North Central Mass. with Most Large Trees Sees Largest Deforestation Rate
by Mary J Metzger
“Right now nature is taking out 29 percent of the carbon we are putting into the air. In the watershed, that is happening in wetlands soils and forests,” said Dr. William Moomaw of Tufts University when he spoke at the Nashua River Watershed Association’s River Resource Center in Groton.
     The talk marked the actual fiftieth anniversary date of the NRWA, which was founded October 16, 1969. Moomaw lauded the Association’s many half-century accomplishments: the “miraculous” clean-up of a badly polluted river system, continued water quality monitoring, greenway protection, and environmental education.
     “It’s a relay race we never really finish. We need to maintain the accomplishments of the past, but turn to the work of the future. The main task of the future is and will be adapting to climate change.”
     Moomaw’s climate science credentials run deep. He worked 31 years in the field, becoming, in 1986, the first scientist to testify on climate change before Congress. He was the lead author of five Intergovernmental Panel on Climate Change (IPCC) Reports, one of which shared the Nobel Peace Prize in 2007. He was Chairman of the Climate Group North America and Woods Hole Research Center, the top climate change think-tank in the world.     
“Watersheds are the ideal scale for addressing the multiple challenges of climate change, as they unite numerous towns, states, and political districts.”
     Climate change is bringing increased precipitation to New England, with increased vulnerability to flooding. “Everything we’ve done to address this is based on 1958 statistics, where 100-year floods happen every 100 years. Now they are happening every few years, and they are going to get worse. We need to get the zoning right, so we are not putting businesses and people in harm’s way.”
     Wetlands and forests reduce run-off, but they also moderate temperatures and store carbon. The black rich wetlands soils have been “composting on steroids” since the Ice Ages. Though wetlands are only 5% of the land, their soils contain as much carbon as standing forests.
     “We need to be enforcing Wetlands Laws. It’s the lowest cost thing we can do to mitigate climate change.”
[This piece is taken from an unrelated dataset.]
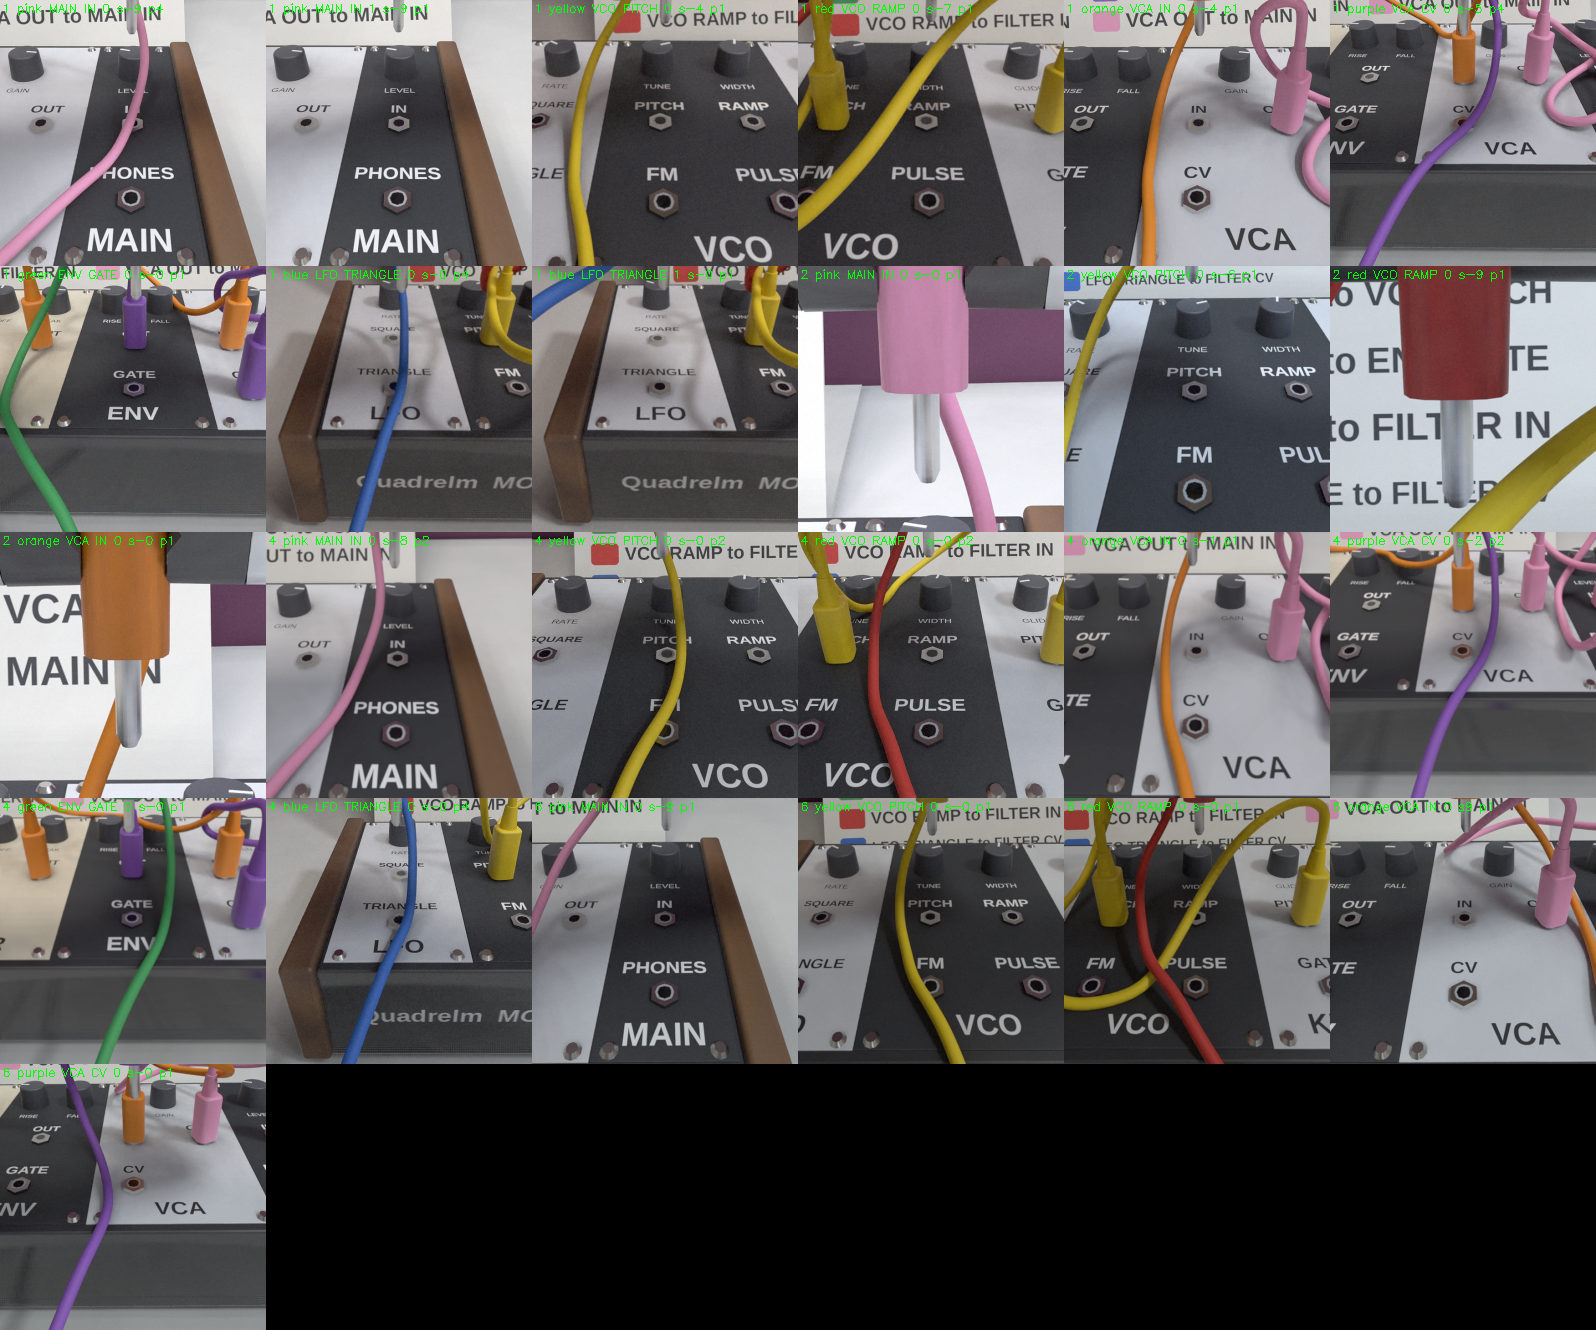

Forests Are Best Way to Capture Carbon
Forests are the most effective means of removing carbon from the atmosphere. Most forests in Massachusetts have a median age of 60-79 years. “These young forests are just getting started in removing carbon. Older trees remove more and the rate of removal increases with their age. If you have 100 trees in a forest, one large tree may hold half of its carbon.”
Largest Deforestation in State
Is North-Central Region
     Almost all forests in the United States are managed for timbering. Some of the worst canopy loss in the world, rivaling the cutting in the Amazon, is happening in the Southeast. In Massachusetts, the north central region, which has a greater number of large trees, is seeing the largest deforestation rate.
     “We need to put the state forests off limits. Many municipal and land trusts forests can also help mitigate the effects of climate change, if we let them grow.” Moomaw calls this effort “proforestation.”
Old-Growth Forests Absorb The Most Carbon
     “Old growth forests take a long time to develop. We need to find the fastest growing older forests and let them grow, as young trees do not absorb as much carbon as older ones. Climate change affects everyone across the state. The state needs to change the compensation for saving trees, paying for the service landowners are providing when they let their forests grow.”